In a previous article on this blog, I asked whether the cataclysmic chaos and imminent possibilities of realizing global extinction from Earth changes, would eventually be syncretized by the arrival of extraterrestrials as our saviors. Several months ago, the now deceased former NORAD officer Stanley A. Fulham, predicted that a Council of 8 extraterrestrial civilizations will appear in 2014 at the United Nation's General Assembly to formally introduce and implement plans to cleanup the atmosphere of our planet and institute a new world order of governance.
Today, the United Nations Secretary-General Ban Ki-Moon, in a pretextual move that will ultimately lead to the justification for these alien saviors, said that urgent action was needed on climate change, pointing to the famine in the Horn of Africa and devastating floods in northern Australia as examples of the suffering caused by global warming.

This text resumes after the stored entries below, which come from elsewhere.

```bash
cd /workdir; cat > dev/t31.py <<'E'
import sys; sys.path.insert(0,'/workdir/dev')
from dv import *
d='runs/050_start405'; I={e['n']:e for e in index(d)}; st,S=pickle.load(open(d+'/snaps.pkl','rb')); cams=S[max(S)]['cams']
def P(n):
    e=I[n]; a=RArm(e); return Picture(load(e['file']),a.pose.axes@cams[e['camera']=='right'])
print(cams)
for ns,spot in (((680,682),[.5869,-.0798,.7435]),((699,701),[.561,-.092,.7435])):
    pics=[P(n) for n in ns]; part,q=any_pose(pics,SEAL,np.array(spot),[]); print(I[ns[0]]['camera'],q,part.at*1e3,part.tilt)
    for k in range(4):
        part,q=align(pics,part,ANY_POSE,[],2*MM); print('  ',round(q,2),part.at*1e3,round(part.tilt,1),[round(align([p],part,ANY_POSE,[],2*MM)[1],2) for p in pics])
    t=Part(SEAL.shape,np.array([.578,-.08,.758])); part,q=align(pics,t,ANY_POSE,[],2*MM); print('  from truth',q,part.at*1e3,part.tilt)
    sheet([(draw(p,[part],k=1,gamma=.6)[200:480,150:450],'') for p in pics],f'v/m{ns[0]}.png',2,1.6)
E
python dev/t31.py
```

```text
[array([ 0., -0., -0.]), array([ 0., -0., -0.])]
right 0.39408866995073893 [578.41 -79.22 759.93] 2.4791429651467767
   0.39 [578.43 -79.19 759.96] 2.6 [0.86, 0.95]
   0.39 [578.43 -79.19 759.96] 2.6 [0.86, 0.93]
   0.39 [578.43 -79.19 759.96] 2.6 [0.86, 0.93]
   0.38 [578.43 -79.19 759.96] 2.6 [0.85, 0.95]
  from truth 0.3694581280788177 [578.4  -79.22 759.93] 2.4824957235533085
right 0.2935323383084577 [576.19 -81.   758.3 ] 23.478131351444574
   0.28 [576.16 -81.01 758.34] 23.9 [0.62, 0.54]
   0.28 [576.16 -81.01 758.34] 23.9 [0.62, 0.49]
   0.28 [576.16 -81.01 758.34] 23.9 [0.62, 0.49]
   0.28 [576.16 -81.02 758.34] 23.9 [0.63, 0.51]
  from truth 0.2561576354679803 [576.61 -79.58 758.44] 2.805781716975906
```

Ban lashed out at climate change skeptics during a speech at the University of Sydney, arguing that science has proven climate change is real. Ban is in Australia for a series of meetings following his attendance at an annual forum of South Pacific island leaders in New Zealand earlier this week. He also made stops in the Solomon Islands and Kiribati, low-lying South Pacific island nations threatened by rising sea levels. "Watching this high tide standing on the shore of Kiribati, I said, 'High tide shows it's high time to act,'" Ban said. "We are running out of time." Ban has repeatedly highlighted the issue of climate change during his South Pacific tour, which comes ahead of a major climate summit in Durban, South Africa, in November.A race to save the planet, or to impose a global totalitarian New World Order using these Earth and climate changes, as the pretext or thesis/anti-thesis for an extraterrestrial invasion?
Delegates from 193 nations will try to hammer out a global agreement to curb emissions of carbon dioxide and other gases that scientists say are behind climate change. Ban dismissed accusations that previous summits haven't resulted in any measurable changes, pointing to the 2010 meeting in Cancun, Mexico, where countries agreed to try to keep the global average temperature from rising 2 degrees Celsius (3.6 degrees Fahrenheit) above preindustrial levels. Scientists say there could be a severe impact on agriculture, sea levels, water resources and human health were the temperature to rise more than that. Drought and conflict in the Horn of Africa have left millions of lives at risk, and extreme weather events such as severe flooding that devastated northern Australia earlier this year will only grow more frequent as climate change accelerates, Ban warned. "This is a global race to save the planet," he said. - Huffington Post.